那只血色的眼瞳毫无波澜,就像是其主人并没有以那种听起来多少有些刻薄的言论,来对自己的人生评头论足一样。
“毕竟,正如你实际上有察觉并看到属于这个世界的,大典太光世的本灵的想法与经历一样,不再是鬼丸国纲,但在这里,只能是鬼丸国纲的我,自然也看到并理解了……”
光世的表情,几乎是在那句‘就像’刚开了个头,就难以抑制的被失控的情绪所支配,随后被自那深绀色发丝间溢出来的,暴动着的,以青紫雷光显现的灵力,渲染成了如魔神般可怖的模样。
“那作为鬼丸国纲的刀剑,究竟是个什么东西。

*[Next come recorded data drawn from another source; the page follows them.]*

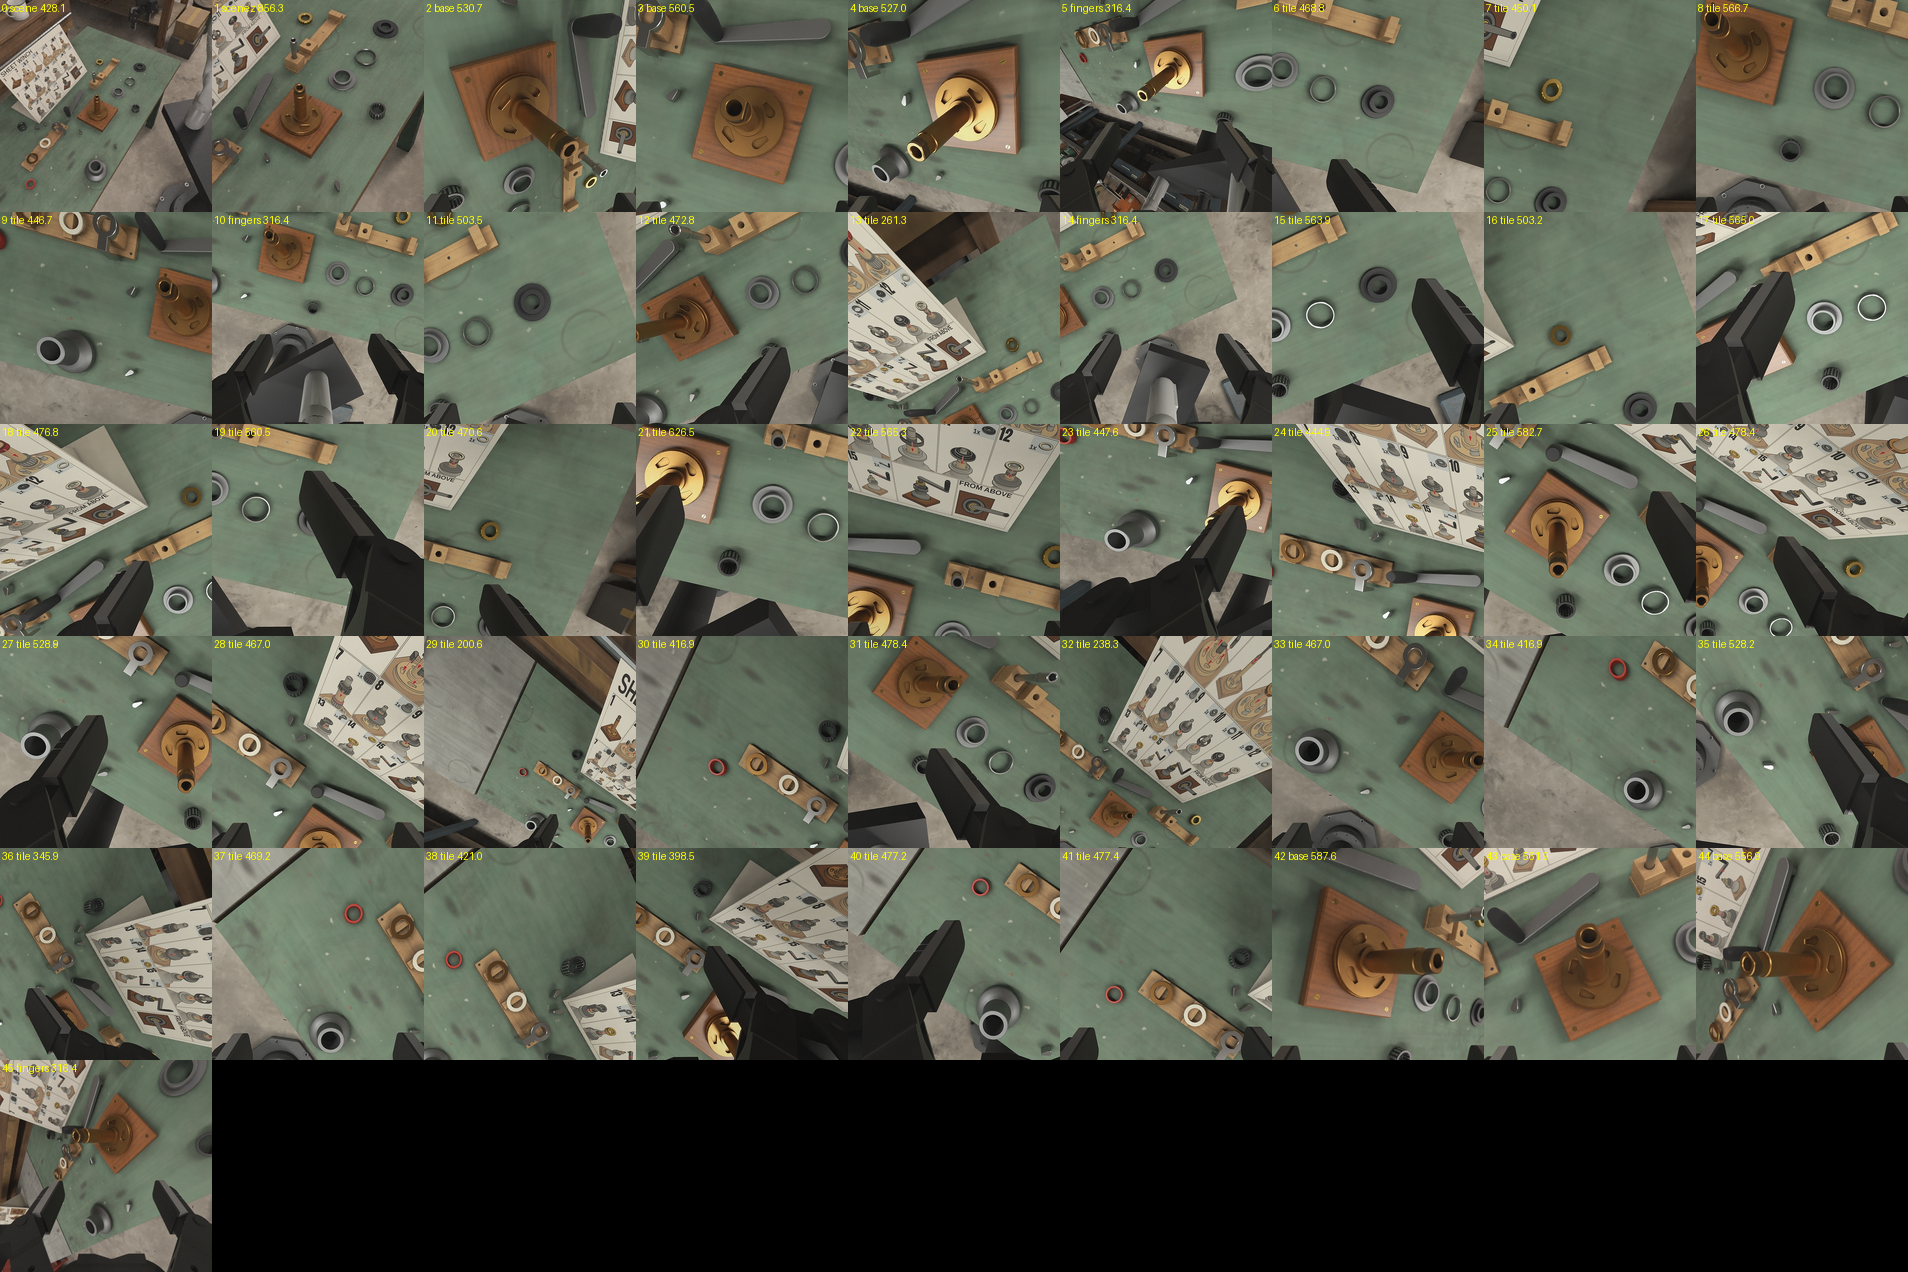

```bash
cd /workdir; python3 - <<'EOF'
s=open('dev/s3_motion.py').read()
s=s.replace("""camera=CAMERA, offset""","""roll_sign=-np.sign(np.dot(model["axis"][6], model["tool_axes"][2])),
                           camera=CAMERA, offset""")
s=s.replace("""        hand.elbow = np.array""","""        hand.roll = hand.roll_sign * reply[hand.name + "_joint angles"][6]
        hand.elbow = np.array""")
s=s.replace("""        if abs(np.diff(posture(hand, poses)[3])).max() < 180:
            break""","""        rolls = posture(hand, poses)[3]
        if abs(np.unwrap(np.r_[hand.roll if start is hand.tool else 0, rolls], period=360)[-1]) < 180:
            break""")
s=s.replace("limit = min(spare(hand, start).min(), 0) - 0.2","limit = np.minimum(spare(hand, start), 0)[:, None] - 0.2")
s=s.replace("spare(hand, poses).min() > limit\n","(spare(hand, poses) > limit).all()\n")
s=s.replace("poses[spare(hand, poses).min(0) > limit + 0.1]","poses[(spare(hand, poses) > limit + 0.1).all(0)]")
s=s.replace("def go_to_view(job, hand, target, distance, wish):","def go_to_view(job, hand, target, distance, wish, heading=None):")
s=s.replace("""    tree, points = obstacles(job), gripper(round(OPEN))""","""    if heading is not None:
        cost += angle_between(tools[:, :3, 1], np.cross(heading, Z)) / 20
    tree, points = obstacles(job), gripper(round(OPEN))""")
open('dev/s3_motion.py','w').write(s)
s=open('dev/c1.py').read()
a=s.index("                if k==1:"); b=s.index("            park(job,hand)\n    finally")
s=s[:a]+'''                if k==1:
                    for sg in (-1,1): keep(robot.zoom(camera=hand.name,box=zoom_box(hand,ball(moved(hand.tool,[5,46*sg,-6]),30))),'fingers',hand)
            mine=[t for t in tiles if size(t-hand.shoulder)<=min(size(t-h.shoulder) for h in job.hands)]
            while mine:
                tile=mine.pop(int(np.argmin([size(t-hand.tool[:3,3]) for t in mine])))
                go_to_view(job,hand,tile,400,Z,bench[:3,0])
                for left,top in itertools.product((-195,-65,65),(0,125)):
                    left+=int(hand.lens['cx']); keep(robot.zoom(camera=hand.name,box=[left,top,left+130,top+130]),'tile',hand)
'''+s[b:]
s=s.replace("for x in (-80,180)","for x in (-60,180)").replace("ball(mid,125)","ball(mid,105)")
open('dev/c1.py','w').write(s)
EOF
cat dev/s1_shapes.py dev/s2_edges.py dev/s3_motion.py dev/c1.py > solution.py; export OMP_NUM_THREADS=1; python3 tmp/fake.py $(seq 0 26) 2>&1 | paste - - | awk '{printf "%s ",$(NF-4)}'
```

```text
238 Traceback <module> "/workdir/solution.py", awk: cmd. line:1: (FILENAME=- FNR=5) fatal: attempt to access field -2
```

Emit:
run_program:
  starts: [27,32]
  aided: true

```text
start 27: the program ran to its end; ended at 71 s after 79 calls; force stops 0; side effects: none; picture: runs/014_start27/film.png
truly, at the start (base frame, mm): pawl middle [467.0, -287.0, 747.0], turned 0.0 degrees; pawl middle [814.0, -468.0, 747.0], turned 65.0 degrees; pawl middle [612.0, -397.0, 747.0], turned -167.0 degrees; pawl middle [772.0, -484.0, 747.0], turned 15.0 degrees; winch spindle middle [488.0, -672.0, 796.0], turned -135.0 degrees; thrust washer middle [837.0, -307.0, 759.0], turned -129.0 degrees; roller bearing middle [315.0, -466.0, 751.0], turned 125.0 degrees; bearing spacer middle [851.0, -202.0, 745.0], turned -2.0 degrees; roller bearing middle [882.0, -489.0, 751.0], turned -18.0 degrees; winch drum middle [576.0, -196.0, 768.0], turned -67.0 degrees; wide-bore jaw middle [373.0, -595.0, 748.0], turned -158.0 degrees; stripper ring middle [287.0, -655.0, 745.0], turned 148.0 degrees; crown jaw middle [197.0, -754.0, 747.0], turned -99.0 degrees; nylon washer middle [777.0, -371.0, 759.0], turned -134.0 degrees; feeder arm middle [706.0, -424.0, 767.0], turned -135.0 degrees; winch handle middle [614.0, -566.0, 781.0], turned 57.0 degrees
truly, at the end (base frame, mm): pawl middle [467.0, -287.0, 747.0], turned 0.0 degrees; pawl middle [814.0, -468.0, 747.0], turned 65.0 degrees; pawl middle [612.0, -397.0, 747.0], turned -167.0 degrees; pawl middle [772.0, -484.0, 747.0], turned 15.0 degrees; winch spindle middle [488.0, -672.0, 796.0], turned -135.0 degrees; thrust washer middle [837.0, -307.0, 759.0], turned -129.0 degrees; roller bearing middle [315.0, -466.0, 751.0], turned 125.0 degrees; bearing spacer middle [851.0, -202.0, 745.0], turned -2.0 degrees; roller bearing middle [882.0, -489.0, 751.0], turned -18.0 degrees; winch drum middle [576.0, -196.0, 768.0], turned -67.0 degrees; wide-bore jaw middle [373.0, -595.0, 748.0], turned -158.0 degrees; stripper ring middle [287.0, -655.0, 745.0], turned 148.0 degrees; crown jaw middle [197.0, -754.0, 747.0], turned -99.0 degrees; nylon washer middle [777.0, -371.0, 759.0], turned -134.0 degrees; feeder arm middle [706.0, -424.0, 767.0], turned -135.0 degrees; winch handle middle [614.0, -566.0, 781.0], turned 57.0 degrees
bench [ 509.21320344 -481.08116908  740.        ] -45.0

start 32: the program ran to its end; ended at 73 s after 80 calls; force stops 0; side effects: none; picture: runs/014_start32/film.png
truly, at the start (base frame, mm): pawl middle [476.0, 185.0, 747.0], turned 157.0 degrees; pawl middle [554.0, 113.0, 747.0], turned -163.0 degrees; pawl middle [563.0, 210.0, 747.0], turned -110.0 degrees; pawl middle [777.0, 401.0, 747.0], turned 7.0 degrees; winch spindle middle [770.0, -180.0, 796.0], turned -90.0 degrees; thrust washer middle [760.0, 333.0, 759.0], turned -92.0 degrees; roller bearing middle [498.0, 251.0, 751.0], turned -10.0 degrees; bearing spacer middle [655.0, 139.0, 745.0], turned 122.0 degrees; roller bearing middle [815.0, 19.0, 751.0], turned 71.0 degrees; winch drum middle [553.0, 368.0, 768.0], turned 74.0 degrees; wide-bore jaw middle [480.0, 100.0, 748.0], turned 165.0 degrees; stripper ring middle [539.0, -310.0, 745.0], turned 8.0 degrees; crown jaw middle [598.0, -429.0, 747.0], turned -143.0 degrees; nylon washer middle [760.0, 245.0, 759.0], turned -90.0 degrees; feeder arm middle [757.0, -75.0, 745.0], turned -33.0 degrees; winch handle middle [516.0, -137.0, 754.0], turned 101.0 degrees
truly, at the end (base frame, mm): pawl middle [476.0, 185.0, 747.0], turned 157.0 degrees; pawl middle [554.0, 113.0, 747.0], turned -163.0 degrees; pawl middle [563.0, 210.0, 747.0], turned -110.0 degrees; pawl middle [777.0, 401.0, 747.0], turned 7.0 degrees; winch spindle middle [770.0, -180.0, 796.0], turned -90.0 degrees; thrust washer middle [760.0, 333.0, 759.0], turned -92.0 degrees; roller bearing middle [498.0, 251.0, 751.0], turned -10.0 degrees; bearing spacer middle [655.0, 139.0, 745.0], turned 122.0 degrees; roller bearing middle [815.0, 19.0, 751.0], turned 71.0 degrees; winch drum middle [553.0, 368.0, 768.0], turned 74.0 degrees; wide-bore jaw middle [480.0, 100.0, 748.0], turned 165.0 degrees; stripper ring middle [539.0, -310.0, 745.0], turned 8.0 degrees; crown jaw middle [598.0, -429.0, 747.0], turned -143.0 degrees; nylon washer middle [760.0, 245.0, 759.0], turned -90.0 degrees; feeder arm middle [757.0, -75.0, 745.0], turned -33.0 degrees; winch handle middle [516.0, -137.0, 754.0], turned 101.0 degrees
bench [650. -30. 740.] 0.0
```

”
不妙的预感在心底蔓延,以至于乱藤四郎和鹤丸国永的脸上,显露出了明显的不安,但大典太却是露出了和光世几乎完全一致的,处在崩溃边缘的,甚至不能用单纯的暴怒来形容的表情。
那是一种混合着悲伤与忿怒,但更多的是苦痛的表情,是一眼望过去,就能够明白,那张脸的主人,正在为了并不是自己的某个存在,所遭受的一切,而感到痛苦与无能为力的表情。
“没必要露出这种表情的,毕竟我一直都知道自己是什么样的东西,”将手里仅剩的最后一口蛋月烧,也塞进了口中,吞咽下去的男人,微垂着眼睫,看上去有一种和作为刀剑男士的鬼丸国纲气质截然不同的,忧郁且破碎的美,“看到那样的东西,也不过是再一次证明了……”
“即使是在一切都未发生的过去,我也依然不是什么……值得信赖的宝刀。”
那只血色的眼瞳,于是因着鬼丸国纲的眼帘抬起,而望了过来,被眼尾的那簇艳红衬着,透出一种妖媚来,纵使被那线条锐利的眉眼压着,又因那只血色眼瞳里无有波澜的沉寂,而被压下了那种好似在勾人一样的特性,却也仍旧显出一种蛊惑的气质。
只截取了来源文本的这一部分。